Drug company Cipla’s share sale finally hits stockmarket (Kenya)

By Bernard Busuulwa | Business Daily, Kenya August 7, 2018

The long awaited Cipla Quality Chemicals Ltd initial public offering launches at the Uganda Securities Exchange this month, with shares selling at between Ush253.3 ($0.07) and Ush283.7 ($0.08) each, in a transaction valued at over $43 million.

The drug manufacturer is making 657 million shares available for sale with a book value of over $250 million.

Around 18 per cent of the pharmaceutical company’s shares will be listed on the bourse, according to documents obtained from foreign investors.

Confirmed transaction figures will be published in the final prospectus to be released on the launch date.

Whereas the company’s IPO was previously scheduled for the second quarter of 2017, changes in the procurement guidelines of one of its major client — Global Fund — last year prompted Cipla Quality Chemicals Ltd to suspend the IPO.

Business potential

Under new procurement guidelines, related companies are prohibited from submitting different bids for supply tenders offered by the Global Fund — ending a practice that allowed a firm and its parent company to table two competing bids, with one carrying a higher price than the other, sources say.

Following the delayed public offer, Cipla Quality Chemicals Ltd opted to prepare a fresh prospectus last year that contained updated financial performance data.

The new prospectus was submitted to the Capital Markets Authority and the stock exchange for approval — a process that took months to conclude.

Signs of renewed interest in the IPO surfaced sometime in June, when Cipla Quality Chemicals Ltd submitted a new prospectus, paid IPO registration fees and informed the stock exchange management that they intended to launch the public equity offer in August.

The management roadshow and book building phase — marketing a corporate bond or equity offer to institutional investors — started on July 26 and is scheduled to end on August 9.

According to Nairobi-based Renaissance Capital, who are the transaction advisers, the initial public offering will be tentatively open to the general public from August 13-24 while the shares will be officially listed on the stock exchange on September 24.

Crested Capital of Uganda is the lead sponsoring broker. Ernst & Young Uganda are reporting accountants while Bowmans Uganda/AF Mpanga Advocates are legal advisors for this transaction.

However, the quality of the memoranda of understanding signed between Cipla Quality Chemicals Ltd and some African governments has raised questions.

For example, an agreement signed between the company and the Zambian government last year carries a procurement value of $10 million over a period of 20 years, which translates into $500,000 per year.

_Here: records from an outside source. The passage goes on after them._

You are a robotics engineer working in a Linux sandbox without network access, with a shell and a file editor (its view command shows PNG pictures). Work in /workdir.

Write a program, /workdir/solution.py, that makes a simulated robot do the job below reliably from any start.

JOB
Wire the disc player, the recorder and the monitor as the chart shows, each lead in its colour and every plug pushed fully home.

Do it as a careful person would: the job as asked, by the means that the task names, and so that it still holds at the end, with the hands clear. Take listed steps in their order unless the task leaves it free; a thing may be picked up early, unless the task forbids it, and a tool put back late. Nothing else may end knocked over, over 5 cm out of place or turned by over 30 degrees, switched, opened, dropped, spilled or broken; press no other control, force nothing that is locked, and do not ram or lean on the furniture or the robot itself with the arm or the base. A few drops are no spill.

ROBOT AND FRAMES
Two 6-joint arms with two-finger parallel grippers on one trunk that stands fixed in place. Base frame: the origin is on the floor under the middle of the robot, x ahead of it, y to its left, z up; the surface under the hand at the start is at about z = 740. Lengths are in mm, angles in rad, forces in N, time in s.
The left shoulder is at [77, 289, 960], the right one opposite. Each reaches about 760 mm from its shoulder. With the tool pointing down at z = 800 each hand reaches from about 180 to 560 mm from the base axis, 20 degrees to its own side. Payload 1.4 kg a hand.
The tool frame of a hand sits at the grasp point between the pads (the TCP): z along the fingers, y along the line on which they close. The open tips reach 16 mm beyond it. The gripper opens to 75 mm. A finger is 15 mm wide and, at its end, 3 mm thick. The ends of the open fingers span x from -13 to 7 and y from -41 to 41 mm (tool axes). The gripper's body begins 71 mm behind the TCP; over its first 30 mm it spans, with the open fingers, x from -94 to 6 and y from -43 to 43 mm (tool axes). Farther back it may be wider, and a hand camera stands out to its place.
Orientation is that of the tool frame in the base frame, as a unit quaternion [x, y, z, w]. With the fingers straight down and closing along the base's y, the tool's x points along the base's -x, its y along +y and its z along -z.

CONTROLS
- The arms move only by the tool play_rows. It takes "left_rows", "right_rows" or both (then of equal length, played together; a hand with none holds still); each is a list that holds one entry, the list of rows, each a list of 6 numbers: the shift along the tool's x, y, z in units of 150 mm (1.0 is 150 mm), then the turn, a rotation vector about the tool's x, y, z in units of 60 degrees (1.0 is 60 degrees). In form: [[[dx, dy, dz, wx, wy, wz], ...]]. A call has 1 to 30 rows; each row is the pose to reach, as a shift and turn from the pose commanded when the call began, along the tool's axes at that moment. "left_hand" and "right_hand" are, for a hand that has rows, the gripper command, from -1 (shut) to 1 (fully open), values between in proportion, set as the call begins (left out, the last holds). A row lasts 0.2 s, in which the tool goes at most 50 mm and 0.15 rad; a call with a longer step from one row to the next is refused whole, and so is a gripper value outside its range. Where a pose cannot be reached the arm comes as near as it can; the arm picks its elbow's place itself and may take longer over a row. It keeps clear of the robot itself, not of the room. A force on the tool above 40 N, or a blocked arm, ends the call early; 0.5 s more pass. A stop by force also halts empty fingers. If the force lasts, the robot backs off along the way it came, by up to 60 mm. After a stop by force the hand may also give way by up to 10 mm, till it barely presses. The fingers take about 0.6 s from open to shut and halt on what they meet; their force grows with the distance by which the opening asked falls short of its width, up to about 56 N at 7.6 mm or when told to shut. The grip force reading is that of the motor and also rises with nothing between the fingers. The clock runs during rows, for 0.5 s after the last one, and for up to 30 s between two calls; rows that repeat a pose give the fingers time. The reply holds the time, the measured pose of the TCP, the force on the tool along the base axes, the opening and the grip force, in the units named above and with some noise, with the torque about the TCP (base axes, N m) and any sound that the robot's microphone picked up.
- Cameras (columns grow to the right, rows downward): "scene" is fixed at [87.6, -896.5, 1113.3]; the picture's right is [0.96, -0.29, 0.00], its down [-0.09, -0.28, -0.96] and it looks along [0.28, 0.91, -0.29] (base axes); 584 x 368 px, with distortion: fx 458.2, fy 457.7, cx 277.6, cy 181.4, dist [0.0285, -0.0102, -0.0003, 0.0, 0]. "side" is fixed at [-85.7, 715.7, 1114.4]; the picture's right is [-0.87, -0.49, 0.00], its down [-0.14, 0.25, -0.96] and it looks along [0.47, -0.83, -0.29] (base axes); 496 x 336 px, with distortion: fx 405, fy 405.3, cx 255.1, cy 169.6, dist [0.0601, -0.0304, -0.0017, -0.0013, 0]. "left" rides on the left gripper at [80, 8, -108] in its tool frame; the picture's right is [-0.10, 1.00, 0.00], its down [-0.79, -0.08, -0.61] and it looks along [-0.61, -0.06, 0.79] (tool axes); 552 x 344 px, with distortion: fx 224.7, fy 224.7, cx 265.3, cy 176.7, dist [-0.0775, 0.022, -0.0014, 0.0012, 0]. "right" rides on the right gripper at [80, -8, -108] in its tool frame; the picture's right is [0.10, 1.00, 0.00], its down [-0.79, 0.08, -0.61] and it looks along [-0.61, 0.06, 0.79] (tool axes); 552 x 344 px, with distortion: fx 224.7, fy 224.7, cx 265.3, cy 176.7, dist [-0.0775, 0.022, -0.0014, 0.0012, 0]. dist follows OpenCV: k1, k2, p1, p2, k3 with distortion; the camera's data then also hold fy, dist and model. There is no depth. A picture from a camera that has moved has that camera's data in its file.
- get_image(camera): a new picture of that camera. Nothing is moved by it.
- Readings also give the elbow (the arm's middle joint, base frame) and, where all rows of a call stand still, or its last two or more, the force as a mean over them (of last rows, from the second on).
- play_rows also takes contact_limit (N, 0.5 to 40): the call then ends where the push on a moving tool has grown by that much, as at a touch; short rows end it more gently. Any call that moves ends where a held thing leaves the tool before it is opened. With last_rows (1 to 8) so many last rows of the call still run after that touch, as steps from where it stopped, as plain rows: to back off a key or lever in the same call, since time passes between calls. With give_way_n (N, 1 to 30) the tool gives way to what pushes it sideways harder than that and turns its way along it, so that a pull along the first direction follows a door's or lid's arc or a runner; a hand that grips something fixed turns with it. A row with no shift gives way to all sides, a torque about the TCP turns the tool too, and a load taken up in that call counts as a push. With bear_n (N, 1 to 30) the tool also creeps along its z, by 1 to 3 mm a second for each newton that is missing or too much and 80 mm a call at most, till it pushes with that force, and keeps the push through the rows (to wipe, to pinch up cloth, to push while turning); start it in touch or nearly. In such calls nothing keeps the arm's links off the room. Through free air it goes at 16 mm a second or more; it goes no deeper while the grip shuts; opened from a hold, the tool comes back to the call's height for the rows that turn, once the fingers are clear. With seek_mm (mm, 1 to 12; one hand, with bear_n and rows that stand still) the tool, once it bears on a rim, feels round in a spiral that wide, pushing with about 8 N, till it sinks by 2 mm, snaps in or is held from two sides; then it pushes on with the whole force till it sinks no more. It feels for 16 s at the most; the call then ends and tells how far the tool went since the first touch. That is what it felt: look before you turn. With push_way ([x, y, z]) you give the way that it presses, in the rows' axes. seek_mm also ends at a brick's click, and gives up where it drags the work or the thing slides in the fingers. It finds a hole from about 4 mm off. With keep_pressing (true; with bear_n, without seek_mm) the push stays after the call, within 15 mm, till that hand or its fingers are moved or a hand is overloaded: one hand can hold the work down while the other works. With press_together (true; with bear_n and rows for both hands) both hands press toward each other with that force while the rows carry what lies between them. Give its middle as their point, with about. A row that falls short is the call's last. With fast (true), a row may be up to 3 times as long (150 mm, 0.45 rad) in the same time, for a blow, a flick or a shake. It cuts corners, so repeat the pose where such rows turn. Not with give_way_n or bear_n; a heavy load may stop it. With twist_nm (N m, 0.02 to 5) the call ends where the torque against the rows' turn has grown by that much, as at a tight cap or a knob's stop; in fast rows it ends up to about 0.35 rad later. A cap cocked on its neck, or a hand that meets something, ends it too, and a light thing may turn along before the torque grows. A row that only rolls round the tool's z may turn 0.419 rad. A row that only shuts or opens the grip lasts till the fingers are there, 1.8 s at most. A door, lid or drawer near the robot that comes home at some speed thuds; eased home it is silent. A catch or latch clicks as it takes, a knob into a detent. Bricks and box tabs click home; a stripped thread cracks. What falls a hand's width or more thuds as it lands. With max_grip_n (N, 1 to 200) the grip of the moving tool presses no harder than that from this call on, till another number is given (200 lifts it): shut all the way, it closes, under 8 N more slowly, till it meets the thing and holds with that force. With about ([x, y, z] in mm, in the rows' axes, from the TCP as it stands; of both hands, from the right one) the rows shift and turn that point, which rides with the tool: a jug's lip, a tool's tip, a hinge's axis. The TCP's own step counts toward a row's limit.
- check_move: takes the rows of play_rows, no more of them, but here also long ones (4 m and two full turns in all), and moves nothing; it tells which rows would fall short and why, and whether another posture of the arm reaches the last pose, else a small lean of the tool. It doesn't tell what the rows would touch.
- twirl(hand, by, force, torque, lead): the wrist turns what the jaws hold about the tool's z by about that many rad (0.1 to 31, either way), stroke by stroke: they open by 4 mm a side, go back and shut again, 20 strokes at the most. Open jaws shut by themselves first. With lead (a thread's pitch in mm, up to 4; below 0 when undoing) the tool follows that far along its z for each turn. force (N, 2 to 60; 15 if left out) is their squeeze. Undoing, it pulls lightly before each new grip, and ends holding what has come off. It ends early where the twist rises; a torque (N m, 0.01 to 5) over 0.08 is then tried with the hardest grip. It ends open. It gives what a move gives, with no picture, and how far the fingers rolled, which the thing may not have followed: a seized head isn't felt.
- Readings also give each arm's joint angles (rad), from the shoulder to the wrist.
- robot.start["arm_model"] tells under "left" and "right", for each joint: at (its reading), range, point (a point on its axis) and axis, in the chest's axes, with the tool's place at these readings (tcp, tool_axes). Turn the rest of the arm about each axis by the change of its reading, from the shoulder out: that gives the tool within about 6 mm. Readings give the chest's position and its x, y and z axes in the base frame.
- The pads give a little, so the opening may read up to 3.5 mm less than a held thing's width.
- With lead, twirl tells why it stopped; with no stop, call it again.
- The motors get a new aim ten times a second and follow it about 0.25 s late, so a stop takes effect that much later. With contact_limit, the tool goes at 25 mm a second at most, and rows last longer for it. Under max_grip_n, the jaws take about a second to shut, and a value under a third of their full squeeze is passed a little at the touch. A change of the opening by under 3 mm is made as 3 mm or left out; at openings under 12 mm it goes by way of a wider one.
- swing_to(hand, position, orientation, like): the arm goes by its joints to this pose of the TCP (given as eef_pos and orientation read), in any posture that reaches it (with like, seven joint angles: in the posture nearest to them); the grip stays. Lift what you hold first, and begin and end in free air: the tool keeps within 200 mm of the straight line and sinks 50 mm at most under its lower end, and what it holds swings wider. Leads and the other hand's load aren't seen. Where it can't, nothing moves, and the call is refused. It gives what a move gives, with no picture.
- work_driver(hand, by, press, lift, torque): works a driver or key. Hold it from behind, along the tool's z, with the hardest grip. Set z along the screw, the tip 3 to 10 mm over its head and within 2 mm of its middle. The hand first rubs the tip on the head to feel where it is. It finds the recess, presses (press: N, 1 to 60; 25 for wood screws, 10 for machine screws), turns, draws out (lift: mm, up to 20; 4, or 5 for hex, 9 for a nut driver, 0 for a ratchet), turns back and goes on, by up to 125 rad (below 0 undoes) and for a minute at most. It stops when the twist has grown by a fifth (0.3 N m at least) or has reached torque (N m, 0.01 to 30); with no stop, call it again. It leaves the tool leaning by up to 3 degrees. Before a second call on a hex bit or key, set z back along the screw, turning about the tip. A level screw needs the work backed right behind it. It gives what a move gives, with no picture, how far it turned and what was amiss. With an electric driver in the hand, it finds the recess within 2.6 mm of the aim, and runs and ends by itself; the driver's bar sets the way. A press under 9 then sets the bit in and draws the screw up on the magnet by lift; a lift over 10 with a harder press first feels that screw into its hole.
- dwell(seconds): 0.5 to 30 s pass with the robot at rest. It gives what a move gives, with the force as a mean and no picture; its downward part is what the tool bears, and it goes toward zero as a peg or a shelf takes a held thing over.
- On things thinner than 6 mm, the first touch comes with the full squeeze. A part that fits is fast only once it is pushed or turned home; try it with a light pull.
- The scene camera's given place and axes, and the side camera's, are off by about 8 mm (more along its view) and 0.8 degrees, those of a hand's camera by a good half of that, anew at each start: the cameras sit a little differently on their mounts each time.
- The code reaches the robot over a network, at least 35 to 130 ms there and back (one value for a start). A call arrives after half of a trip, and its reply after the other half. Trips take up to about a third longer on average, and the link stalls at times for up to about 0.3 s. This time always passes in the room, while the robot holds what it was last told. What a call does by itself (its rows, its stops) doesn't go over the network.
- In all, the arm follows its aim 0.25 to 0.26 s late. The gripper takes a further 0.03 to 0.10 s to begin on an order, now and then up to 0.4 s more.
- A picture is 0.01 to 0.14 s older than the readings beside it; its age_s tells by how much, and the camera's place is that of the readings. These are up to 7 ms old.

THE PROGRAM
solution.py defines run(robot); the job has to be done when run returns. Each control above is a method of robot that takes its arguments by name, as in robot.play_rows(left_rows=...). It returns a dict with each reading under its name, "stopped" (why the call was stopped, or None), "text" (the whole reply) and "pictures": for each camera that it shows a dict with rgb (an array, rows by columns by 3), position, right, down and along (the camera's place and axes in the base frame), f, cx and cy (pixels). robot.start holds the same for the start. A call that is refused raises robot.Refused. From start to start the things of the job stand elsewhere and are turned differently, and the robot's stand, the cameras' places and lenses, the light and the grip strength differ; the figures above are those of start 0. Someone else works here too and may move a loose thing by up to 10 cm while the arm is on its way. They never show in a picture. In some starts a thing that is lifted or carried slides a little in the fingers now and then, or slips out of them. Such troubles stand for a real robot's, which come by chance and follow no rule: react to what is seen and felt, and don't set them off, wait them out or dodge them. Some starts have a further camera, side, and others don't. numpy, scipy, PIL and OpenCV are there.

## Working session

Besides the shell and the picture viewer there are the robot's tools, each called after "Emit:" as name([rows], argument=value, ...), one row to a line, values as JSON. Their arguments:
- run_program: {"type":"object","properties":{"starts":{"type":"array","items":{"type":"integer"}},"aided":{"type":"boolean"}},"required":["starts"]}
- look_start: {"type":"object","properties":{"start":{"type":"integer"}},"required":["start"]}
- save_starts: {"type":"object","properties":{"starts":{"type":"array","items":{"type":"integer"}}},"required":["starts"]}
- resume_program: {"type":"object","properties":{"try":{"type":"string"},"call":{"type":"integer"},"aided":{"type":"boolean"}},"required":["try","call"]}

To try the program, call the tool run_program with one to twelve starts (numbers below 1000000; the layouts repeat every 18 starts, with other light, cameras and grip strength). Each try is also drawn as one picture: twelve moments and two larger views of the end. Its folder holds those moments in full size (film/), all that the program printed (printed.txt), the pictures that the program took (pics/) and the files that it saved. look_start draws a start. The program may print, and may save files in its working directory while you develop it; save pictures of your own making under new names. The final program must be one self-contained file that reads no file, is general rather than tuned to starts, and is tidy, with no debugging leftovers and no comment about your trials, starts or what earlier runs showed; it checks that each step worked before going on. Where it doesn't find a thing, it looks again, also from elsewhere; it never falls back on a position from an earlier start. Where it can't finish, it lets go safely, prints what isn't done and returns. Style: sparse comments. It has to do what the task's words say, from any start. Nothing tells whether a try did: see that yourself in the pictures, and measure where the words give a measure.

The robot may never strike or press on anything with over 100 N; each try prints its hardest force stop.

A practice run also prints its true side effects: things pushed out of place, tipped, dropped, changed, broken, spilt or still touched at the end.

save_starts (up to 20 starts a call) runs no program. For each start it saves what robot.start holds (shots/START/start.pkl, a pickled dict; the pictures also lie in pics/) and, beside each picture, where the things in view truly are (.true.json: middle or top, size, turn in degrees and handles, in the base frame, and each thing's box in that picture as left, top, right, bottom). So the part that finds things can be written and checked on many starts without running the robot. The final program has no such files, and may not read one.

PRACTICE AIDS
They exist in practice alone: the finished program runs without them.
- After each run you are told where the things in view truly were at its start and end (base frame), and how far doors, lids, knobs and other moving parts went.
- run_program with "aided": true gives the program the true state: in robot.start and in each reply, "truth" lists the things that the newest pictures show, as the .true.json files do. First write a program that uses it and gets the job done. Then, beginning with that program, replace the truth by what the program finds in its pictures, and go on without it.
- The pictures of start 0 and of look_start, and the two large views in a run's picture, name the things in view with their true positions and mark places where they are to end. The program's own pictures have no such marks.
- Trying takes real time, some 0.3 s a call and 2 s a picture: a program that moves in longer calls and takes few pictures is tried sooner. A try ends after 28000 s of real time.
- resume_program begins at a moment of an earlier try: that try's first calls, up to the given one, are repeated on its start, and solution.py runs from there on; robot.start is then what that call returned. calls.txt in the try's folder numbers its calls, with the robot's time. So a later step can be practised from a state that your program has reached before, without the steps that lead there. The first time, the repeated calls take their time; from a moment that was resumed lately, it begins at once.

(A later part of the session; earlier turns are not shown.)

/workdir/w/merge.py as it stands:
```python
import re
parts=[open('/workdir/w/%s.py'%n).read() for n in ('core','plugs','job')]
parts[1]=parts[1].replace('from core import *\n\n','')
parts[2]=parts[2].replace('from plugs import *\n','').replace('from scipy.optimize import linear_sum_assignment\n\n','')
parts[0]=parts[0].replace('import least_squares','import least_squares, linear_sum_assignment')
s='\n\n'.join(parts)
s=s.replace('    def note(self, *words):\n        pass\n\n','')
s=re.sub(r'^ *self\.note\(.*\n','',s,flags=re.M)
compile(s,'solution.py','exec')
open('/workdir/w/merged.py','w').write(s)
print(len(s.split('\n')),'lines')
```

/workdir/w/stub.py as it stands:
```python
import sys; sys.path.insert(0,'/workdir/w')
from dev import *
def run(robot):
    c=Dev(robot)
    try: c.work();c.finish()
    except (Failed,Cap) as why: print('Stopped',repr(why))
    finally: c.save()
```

But procurement patterns tied to this deal are likely to fluctuate over time, resulting in reduced future sales revenues. Under the MoU, Cipla Quality Chemicals is assured of solid supply orders for the first two years while the remaining period is subject to varying order sizes based on changing local needs in the Zambian market, the documents show.
A ten-year tax holiday the company has been enjoying is due to expire next year raising concerns on how that will impact its future earnings.

Although the firm forecasts higher profits in 2020 and 2021, the impact of an expiring tax exemption on its profits after tax remains unclear to investors.

“We are doing our own valuations on the company but its client risk remains a challenge. That company has about three big clients who are either government or quasi-government organisations and this clientele sometimes suffers from serious default related problems in various business transactions,” said a financial analyst who requested anonymity.

“They have not defaulted on their procurement bills but the risk lingers. There is a chance that the government will replace this tax holiday with smaller tax incentives offered within its operations so as to encourage future investments in this critical drug manufacturing enterprise but that is uncertain,” the analyst added.

“There is no problem with the IPO’s basic numbers because the market is still thirsty for a new IPO after a long transaction drought. Though its price range is slightly higher than that of some previous IPOs, the market is so eager for a new IPO and would not mind paying as much as Ush900 ($0.24) per share,” observed Andrew Katumba Kaggwa, a bank supervisor at Bank of Baroda Uganda in charge of Baroda Capital Markets Limited.

“The Cipla Quality Chemicals IPO price may be closer to that of the Umeme IPO and offers an attractive to many retail investors. This will eventually ensure a high subscription. Strong participation from local and foreign institutions plus Ugandan retail investors could yield oversubscription just like in the Umeme one in 2012.

However, the two weeks allocated for retail participation is rather short compared with the average transaction window of three weeks usually set aside,” Isaac Mwigo, a stockbroker at Equity Stockbrokers Ltd said.

According to the analyst’s report, Cipla Quality Chemicals’ total revenues increased from $48.6 million in 2016 to $60.7 million in 2017.

Total revenues grew to $62.7 million by end of March 2018 and are forecast at $70.2 million by close of March 2019.

Profit after tax was $12.8 million in 2016 but fell slightly to $12.1 million in 2017. It increased slightly to $12.3 million by end of March 2018 and is projected to reach $12.8 million in 2019.